I received a letter in the mail. In our online, internet world actual letters are few and far between. I thought it strange that my daughter’s new mother-in-law should write to me or send me any mail. She is a delightful woman and I am confident she will be a grand mother-in-law to my daughter. But why write to me? I opened the envelope and out fell a short note not from my daughter’s mother-in-law but from my daughter. Every time I see her first name with her new last name I have momentary confusion. I guess I am still adjusting.
It has been a month since the wedding. The rehearsal, ceremony and reception were all wonderful. It flowed smoothly minus difficulties. I loved each part of it. Tasks were well delegated and everyone’s assistance was greatly appreciated. My daughter was not a bridezilla. My tears flowed as I watched my husband practice walking our daughter up the aisle during the rehearsal. During the ceremony the bride and groom each had their moment of tears, too.

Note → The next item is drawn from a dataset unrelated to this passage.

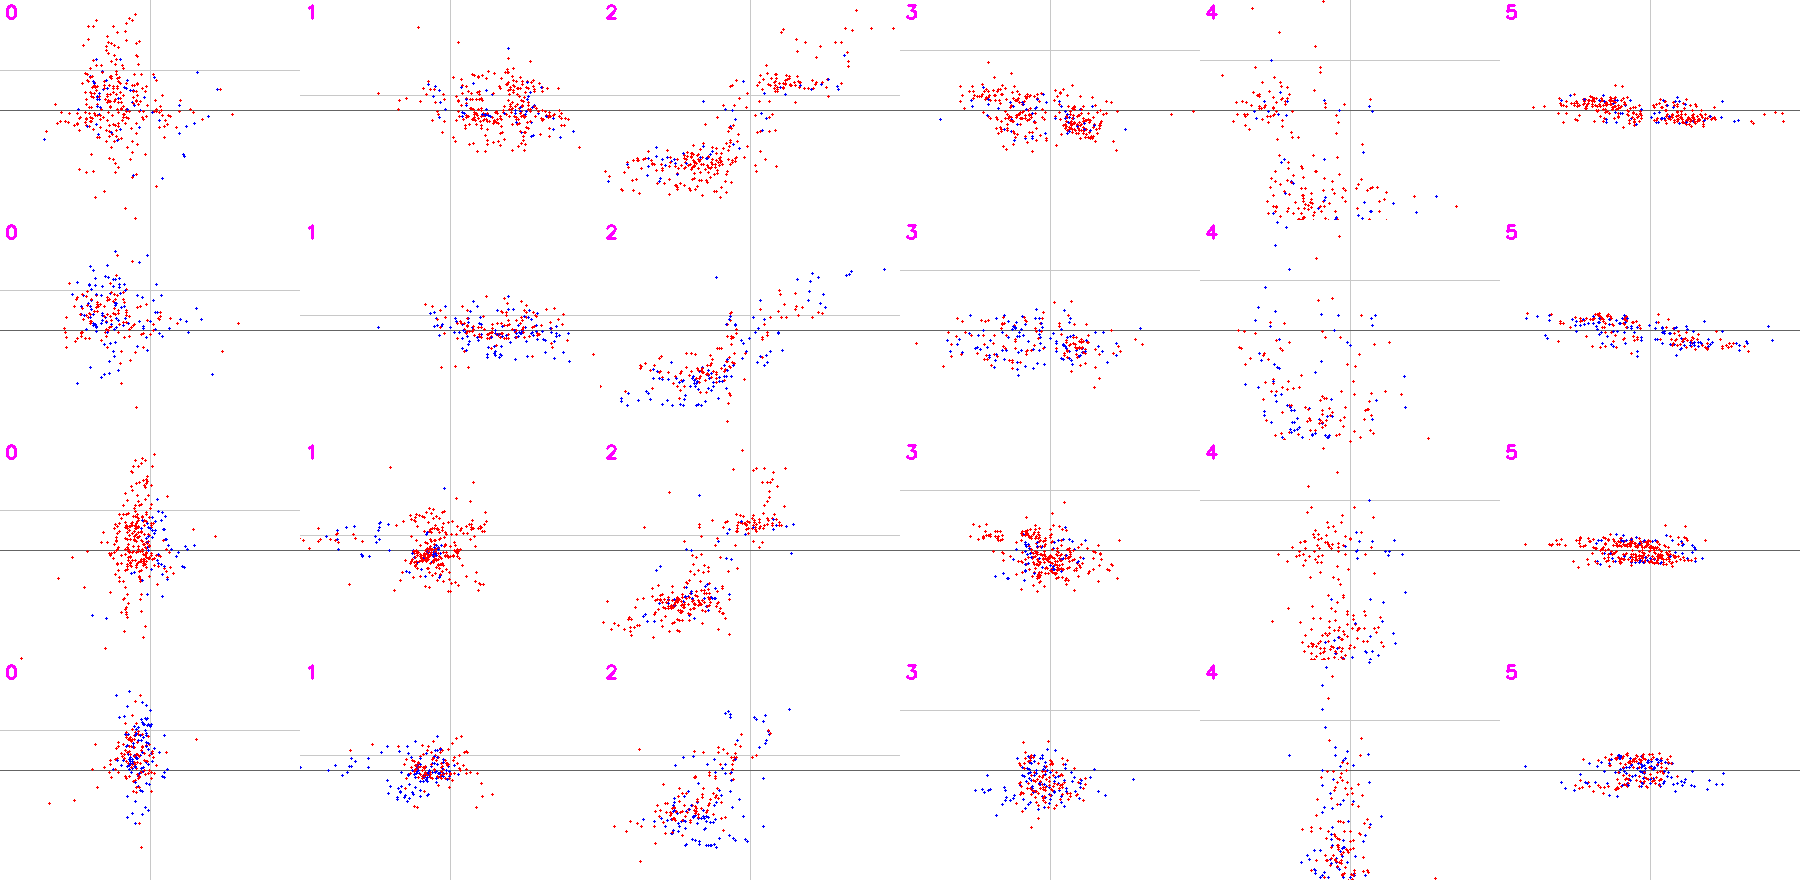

The day after the wedding there were still some non-wedding family celebrations to enjoy. But then it felt like December 26th. All the planning and excitement had come to fruition, but it was over and done. I was a little sad that it was all over. The season of wedding preparation had ended.
Even clean-up was quick and easy. Within a week everything borrowed had been returned and a few items returned for refunds. All the bills were paid and a couple of deposits were returned to us.
Life is filled with seasons and new norms. We adjust or we don’t. Not adjusting is emotionally unhealthy. So let us adjust. Changes happen all the time. Long ago I adjusted to being a married person. It was an easy adjustment. Then the children came and one by one we adjusted. Of course there was a time when I wondered if I would ever stop changing diapers. That season lasted for 9 years and then after an 8 year hiatus it returned briefly when our bonus child arrived. I clearly recall times when it seemed sickness was in the house for months at a time. One child would get a virus and it would be shared with all the family. Sometimes it went around twice. But even that was a season.
We endured and loved the season of having teenagers. It was fun and exciting and always changing. It was also excessively busy. Then each following the other they prepared to go away to college, and away they went. They went on to their own adult adventures and lives. We adjusted.
When one has little children and may feel they are drowning or barely surviving the demands of parenting the season may seem interminably long. Just as a crawler becomes a walker and then quickly a runner and climber so the seasons quickly pass. Our children grow and change and mature and that is what we desire and needs to happen. So we too must change and adjust. My secret to adjusting is the following:
- Always be thankful for the present and don’t wish it way hoping for an easier or better future.
- Be thankful for the past. Allow yourself to reflect on it. Record it in a baby book, journal or a scrapbook. If the past includes sad emotions, allow yourself to be sad for a while, but don’t’ stay there. We can’t change the past but often time does change our perspective or understanding of it.
- Be thankful for the future and new adventures.
- Don’t begrudge changes but acknowledge that when changes happen they may include a loss of something or someone previously important.
I have hundreds of photos from two showers, the rehearsal, wedding and reception waiting for me to put them in a scrapbook. I don’t have to release all the wedding joy just yet.